I reached down to collect the five empty cans. I arranged them in a row along the edge of the porch. “What did you hear?”

“She ran her sports car into a tree. Folks say someone was chasing her.”

I think he expected me to sit down next to him, but I remained on my feet. “Folks are right.”

“That fucking sucks.”

“Yes, it does.” I gave up and sat down beside him on the plank steps. “Is that why you decided to get wasted tonight?”

“It takes more than a few beers for that to happen,” he said. “It’s a shame about Briar. She was a crazy girl. She came on to me the first night we met at the lodge, but I didn’t do nothing, on account of Aimee.
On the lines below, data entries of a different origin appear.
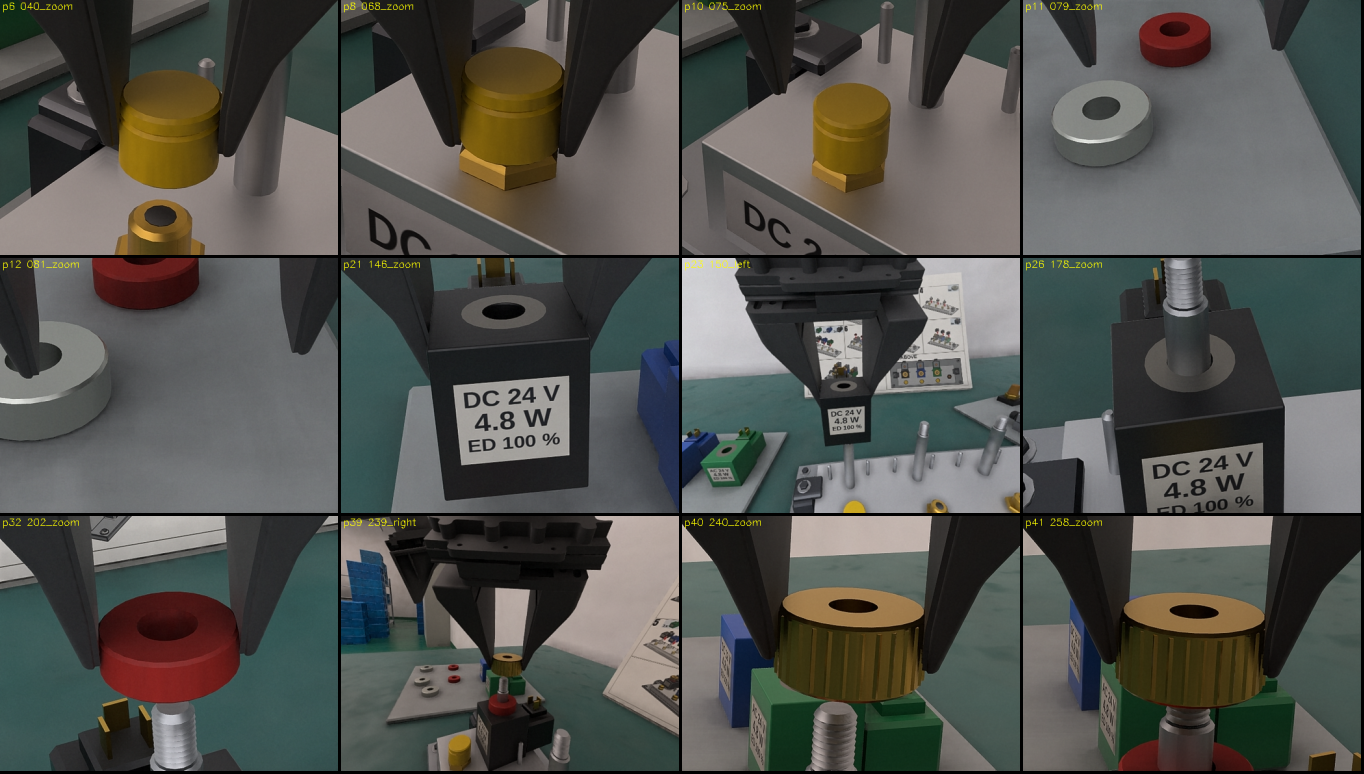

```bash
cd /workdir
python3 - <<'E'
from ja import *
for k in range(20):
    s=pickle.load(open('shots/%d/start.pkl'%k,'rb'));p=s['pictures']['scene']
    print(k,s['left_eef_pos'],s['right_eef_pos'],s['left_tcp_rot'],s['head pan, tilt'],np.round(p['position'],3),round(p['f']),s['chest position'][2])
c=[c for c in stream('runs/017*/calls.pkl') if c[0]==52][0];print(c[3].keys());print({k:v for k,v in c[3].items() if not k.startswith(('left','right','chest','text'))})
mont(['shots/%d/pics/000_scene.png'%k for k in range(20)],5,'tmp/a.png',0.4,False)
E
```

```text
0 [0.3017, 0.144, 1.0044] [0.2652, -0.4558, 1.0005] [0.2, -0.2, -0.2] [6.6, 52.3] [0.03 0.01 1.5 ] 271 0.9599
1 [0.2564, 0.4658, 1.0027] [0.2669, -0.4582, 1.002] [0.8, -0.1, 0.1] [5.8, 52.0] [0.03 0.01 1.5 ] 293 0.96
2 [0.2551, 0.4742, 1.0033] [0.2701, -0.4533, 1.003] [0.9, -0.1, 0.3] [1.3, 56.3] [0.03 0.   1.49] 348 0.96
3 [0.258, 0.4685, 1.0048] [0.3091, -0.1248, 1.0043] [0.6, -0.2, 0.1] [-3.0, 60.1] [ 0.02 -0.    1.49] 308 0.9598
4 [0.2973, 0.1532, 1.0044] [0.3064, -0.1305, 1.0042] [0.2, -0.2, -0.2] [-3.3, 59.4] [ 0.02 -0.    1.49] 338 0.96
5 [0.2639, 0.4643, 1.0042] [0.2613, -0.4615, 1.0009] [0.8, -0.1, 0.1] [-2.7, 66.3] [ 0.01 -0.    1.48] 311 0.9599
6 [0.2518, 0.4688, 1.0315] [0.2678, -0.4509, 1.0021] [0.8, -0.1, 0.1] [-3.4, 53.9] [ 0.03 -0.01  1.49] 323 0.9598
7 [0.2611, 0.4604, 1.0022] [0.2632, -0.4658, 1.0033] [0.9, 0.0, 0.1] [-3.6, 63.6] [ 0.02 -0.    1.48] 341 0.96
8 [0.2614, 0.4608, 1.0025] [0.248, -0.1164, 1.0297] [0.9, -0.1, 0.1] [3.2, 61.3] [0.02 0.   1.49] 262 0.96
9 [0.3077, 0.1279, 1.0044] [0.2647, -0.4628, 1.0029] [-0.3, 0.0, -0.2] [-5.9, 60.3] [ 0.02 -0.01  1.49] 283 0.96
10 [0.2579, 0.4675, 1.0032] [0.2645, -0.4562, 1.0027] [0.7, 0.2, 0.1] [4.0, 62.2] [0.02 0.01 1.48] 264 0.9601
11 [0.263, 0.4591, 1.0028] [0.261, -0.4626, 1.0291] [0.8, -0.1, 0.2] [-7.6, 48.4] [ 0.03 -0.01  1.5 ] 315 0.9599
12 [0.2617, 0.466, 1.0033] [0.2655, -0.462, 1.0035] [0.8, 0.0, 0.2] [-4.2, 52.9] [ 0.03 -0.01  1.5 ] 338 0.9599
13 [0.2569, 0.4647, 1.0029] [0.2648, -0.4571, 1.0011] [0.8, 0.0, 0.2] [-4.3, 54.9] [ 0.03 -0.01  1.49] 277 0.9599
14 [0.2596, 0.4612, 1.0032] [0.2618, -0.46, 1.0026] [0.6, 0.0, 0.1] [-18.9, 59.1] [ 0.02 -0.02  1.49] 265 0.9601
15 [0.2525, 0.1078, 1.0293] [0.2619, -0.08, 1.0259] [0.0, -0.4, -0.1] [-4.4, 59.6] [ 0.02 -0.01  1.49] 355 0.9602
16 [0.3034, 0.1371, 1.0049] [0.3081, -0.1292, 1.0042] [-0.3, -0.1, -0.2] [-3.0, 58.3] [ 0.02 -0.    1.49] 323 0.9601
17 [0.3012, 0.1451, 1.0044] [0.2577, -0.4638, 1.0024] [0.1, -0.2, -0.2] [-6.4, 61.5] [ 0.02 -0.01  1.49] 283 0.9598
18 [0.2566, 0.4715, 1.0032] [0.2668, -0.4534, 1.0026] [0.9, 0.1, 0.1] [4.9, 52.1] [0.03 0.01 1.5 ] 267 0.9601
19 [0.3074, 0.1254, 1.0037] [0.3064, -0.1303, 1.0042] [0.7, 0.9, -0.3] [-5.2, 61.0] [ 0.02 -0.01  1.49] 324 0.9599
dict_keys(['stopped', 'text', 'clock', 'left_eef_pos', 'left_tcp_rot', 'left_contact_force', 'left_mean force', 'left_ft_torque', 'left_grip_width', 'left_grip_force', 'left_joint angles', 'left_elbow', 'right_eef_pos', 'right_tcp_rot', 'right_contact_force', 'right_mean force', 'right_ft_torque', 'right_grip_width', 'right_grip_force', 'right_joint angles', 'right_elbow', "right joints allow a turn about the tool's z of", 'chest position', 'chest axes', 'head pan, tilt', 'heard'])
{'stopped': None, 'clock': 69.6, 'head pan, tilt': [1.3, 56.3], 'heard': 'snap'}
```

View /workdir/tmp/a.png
After that, she was kind of bitchy, to tell the truth. She bossed me around worse than her mom. I don’t think she was used to men telling her to keep her pants on.” He took a long drink of beer. “Do you know who it was who chased her?”
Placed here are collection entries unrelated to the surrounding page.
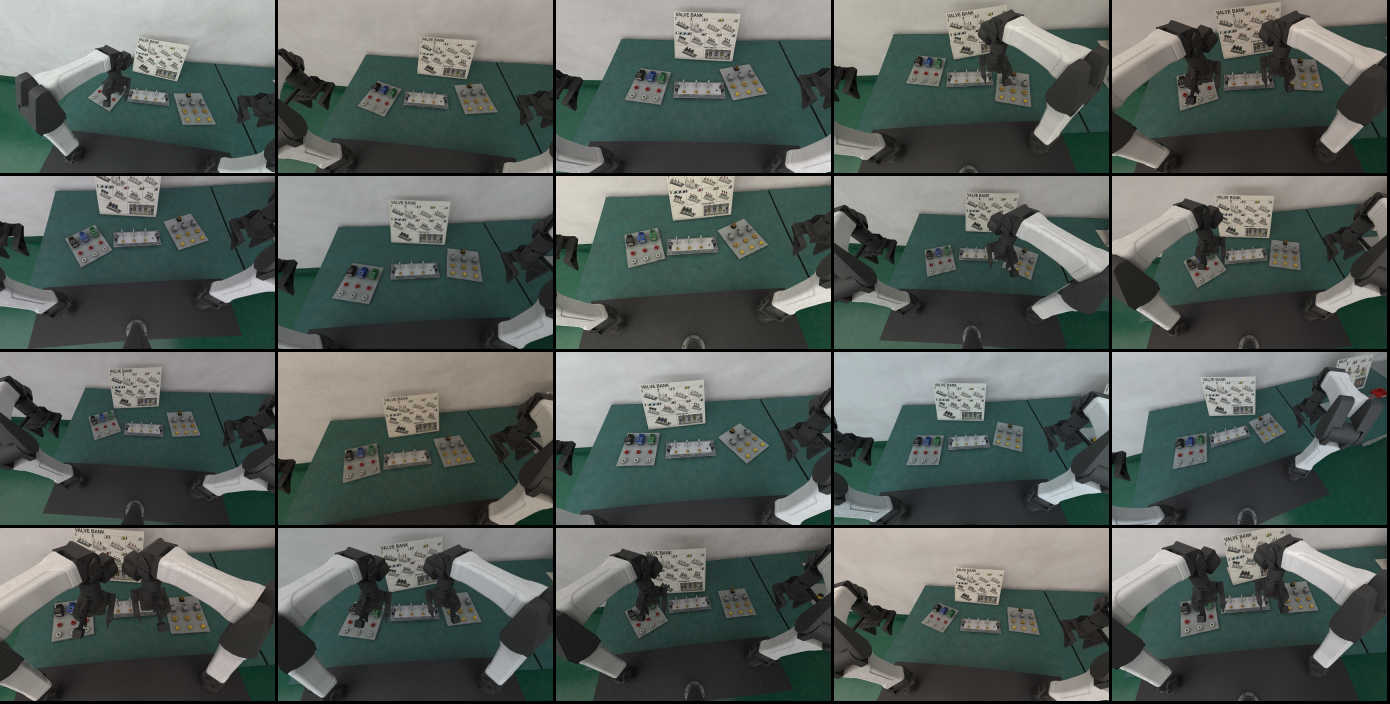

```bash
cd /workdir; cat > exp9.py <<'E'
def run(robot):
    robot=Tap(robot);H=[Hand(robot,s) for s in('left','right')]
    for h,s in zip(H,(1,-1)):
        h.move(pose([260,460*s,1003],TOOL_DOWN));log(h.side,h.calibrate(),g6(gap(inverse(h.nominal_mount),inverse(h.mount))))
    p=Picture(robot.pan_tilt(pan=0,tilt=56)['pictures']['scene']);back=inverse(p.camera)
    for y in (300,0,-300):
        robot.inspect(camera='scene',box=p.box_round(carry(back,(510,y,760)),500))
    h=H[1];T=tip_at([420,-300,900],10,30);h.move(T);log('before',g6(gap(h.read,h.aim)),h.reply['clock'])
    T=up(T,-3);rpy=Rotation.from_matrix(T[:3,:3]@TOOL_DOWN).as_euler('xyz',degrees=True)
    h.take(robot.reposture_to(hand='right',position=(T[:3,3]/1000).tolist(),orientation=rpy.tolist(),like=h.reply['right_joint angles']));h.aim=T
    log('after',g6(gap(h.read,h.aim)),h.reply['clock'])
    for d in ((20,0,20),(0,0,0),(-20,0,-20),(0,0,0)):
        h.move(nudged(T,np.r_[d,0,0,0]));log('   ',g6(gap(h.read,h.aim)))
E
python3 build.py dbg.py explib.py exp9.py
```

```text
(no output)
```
“Bilodeau thinks it was your buddy Karl Khristian.”

“Yeah, I heard you guys arrested him.”

I was always amazed at how quickly news traveled in the Maine woods. People might live miles apart, but when a barn went up in flames or a car skidded off the road, everyone seemed to know about it within a matter of minutes.

I rubbed my bare hands together against the cold. “It looks like your hunch about KKK was right.”

“Looks like it,” he said. “So I guess that means there’s no more reward.”

The thought of Betty Morse’s twenty thousand dollars hadn’t crossed my mind since my last conversation with Billy, but it was clear that my friend had been thinking of little else.

“There’s ballistic evidence linking Khristian to the shooting at Morse’s house, but I don’t think Bilodeau has anything yet linking him to those moose. Technically, I suppose that means there’s still a reward.”

He finished the beer and crushed the can in his big hand. Then he flung it away into the darkness.

I jumped after it. The half-frozen leaves crackled beneath my feet. “Come on, Billy, this is my yard.”

“Oh fuck,” he said. “I’m sorry, Mike. I’m not thinking straight these days. My head feels like it’s full of spiders.”

I held on to the crushed can. “When I feel that way, it usually means I have a guilty conscience.”

He rose slowly to his feet and towered over me. In the moonlight, his face had the hardness of welded metal. “What do you mean?”

I wasn’t sure what I meant, other than that my friend was continuing to behave in odd ways, and I wanted to let him know that I’d taken notice. “If you walked here, you probably didn’t hear the news that Chubby LeClair killed himself.”

His response was to grunt. “Fucking child molester.”

I waited for him to say more. When he didn’t, I continued. “There was a Passamaquoddy kid named Marky Parker with him in his camper. The boy is dead, too.”

“Did Chub kill him?”

“I don’t know,” I said. “There was a shoot-out at the camper, and the boy was injured.”

“What kind of shoot-out?”

“Jeremy Bard says Chubby fired at him from the Airstream. The boy was probably caught in the cross fire.”

“Bard?” Billy gathered his pale hair in one big fist and twisted it into a knot. “Now that’s interesting.”

“What do you mean?”

He smiled at me; I could actually see his teeth shining in the moonlight. “Did anyone ever tell you that you’re a suspicious motherfucker?”

I leaned forward, trying to catch his eyes. “What do you know, Billy?”

He turned his shoulder and took a step away from me. “I know it’s time for me to go home to my wife and family.”

“Let me give you a ride,” I said.

“No thanks. I can find my way.”

“It’s seven miles,” I couldn’t help repeating.

“Yeah, but it’s a beautiful night.”

“I’m going to call Aimee and tell her where you are.” My tone sounded more threatening than I’d intended.

He paused at the edge of the clearing. I could barely make out his looming shape in the blackness beneath the evergreens. “If you do, you’ll only worry her. She’s used to me going off like this when there’s something on my mind. She calls them my ‘walkabouts.’ Says it’s an Australian word for walking and thinking. I’m sorry I drank the last beer, Mike.”

And with that, Billy Cronk melted as quietly as a deer into the forest.